Vorinostat was registered by the TGA in 2009 but an application to PBAC by MSD Australia and New Zealand was rejected in 2011.
Richard Vines, chairman of Rare Cancers Australia, told the limbic drug approvals for rare diseases were hampered by a lack of evidence related to the small numbers of patients.
“We need a more flexible system if we’re going to get drugs out to people with rare cancers. We are conscious of the fact that the current system provides taxpayer protection aimed at value for money, but it’s no good if it denies patients treatment just because they are so few in number.”
He said their recent success was ultimately due to all parties ‘working together in good faith’.
“We approached MSD as we needed their cooperation. We also approached the department. They were the ones who had to sit down and negotiate a price.”
Peter MacCallum Cancer Centre provided additional ‘real world evidence’ from their cutaneous lymphoma database, he said.

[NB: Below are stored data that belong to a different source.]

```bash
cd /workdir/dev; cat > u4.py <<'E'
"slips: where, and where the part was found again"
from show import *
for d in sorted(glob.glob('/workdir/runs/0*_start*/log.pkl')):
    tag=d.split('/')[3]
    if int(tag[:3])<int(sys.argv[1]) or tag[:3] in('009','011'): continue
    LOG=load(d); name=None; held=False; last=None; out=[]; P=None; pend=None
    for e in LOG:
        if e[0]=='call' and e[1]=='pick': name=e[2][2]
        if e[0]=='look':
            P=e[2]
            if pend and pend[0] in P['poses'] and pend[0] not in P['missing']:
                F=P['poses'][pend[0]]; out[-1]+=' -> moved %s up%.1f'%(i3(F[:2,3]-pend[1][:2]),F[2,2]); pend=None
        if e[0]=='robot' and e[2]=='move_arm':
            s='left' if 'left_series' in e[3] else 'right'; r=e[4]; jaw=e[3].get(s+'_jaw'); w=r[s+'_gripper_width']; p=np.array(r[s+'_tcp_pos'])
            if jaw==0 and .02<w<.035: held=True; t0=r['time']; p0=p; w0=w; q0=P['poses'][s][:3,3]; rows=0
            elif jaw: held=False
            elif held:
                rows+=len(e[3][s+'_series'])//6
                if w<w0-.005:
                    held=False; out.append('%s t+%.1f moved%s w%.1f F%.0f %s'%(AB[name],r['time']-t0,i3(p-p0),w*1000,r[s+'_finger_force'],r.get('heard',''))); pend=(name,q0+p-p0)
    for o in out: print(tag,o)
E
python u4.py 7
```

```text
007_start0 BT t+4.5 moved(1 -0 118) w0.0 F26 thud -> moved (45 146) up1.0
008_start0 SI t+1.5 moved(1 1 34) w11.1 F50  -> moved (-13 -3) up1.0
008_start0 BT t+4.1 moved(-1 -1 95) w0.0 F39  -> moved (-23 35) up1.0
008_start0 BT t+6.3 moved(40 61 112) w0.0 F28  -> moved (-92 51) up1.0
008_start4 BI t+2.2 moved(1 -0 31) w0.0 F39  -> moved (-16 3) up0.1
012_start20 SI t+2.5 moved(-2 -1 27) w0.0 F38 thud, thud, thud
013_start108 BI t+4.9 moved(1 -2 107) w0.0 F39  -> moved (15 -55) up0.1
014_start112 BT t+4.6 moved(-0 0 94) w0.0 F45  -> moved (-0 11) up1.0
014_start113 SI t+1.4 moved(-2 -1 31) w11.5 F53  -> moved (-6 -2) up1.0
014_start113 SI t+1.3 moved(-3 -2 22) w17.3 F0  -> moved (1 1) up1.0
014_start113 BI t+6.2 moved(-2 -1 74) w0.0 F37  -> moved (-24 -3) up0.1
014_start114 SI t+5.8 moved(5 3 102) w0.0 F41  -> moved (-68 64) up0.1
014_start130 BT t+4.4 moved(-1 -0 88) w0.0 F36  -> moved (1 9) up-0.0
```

Associate Professor Chris McCormack, a specialist in dermato-oncology at Peter MacCallum, told the limbic improved access to vorinostat would improve the quality of life and prolong life for patients with extensive disease.
“It’s a very symptomatic disease which is itchy and painful and causes patients huge cosmetic concern and contributes to social isolation. A significant proportion of people will have a prolonged response to this therapy.”
Associate Professor McCormack said while the PBS usually found it difficult to cope with rare diseases, the latest round of wins also included adalimumab for the treatment of the inflammatory skin disease hidradentis suppurativa.